Dois ou três homens à paisana abordam turistas, mostram distintivos falsos de polícia e alegam estar conduzindo uma 'verificação de rotina de drogas' ou 'investigação de dinheiro falso'. Eles pedem para ver sua carteira e passaporte. Durante a inspeção, eles trocam dinheiro, escondem cartões ou simplesmente embolsam itens e devolvem uma carteira 'inspecionada' com conteúdos faltando. Uma variação: eles primeiro avisam que 'policiais falsos estão operando na área' e oferecem verificar se seu dinheiro é genuíno — então o roubam eles mesmos.
- A polícia argentina real nunca realiza inspeções aleatórias de carteiras ou passaportes em turistas na rua — nunca.
- Não entregue sua carteira, passaporte ou dinheiro a ninguém alegando ser polícia na rua.

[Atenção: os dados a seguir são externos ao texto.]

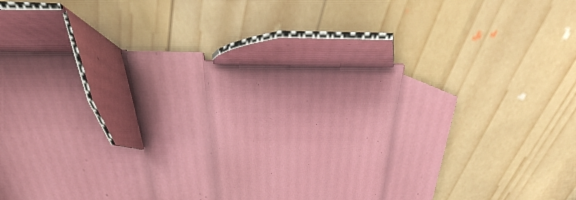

- Se abordado, diga calmamente: 'Vou felizmente ir com você à delegacia mais próxima' (Vamos a la comisaría). Oficiais genuínos não objetarão; golpistas sairão imediatamente.
- Se se sentir inseguro, entre em qualquer loja, café ou hotel e peça ao pessoal para chamar a polícia.
O Aeroporto Internacional de Ezeiza é um ponto quente conhecido para touts de táxi não oficiais que abordam chegadas com preços inflacionados e, em alguns casos, foram ligados a sequestros expressos onde passageiros foram levados a ATMs e forçados a sacar dinheiro. Nas ruas de Buenos Aires, táxis 'piratas' não oficiais (remises sem registro adequado) cobram a mais e em alguns casos adulteram o troco. A 'troca rápida de moeda' — receber troco que parece correto mas contém notas antigas inválidas — ocorre em táxis.
- Em Ezeiza: use apenas o ônibus oficial Tienda León (para Madero ou Retiro) ou reserve uma transferência pré-paga através do balcão oficial de transferências aeroportuárias dentro das chegadas. Nunca aceite ofertas de ninguém no salão de chegadas.
- Em Buenos Aires: use Cabify, InDrive ou Uber — todos funcionam de forma confiável, mostram preços antecipados e eliminam disputas de dinheiro.
- Se precisar usar um táxi de rua, pegue apenas Rádio Táxis preto e amarelo chamados por telefone ou app — nunca pare um na rua em áreas desconhecidas.
- Verifique o troco cuidadosamente antes de o motorista de táxi sair — notas antigas de ARS que não são mais legais parecem semelhantes às atuais.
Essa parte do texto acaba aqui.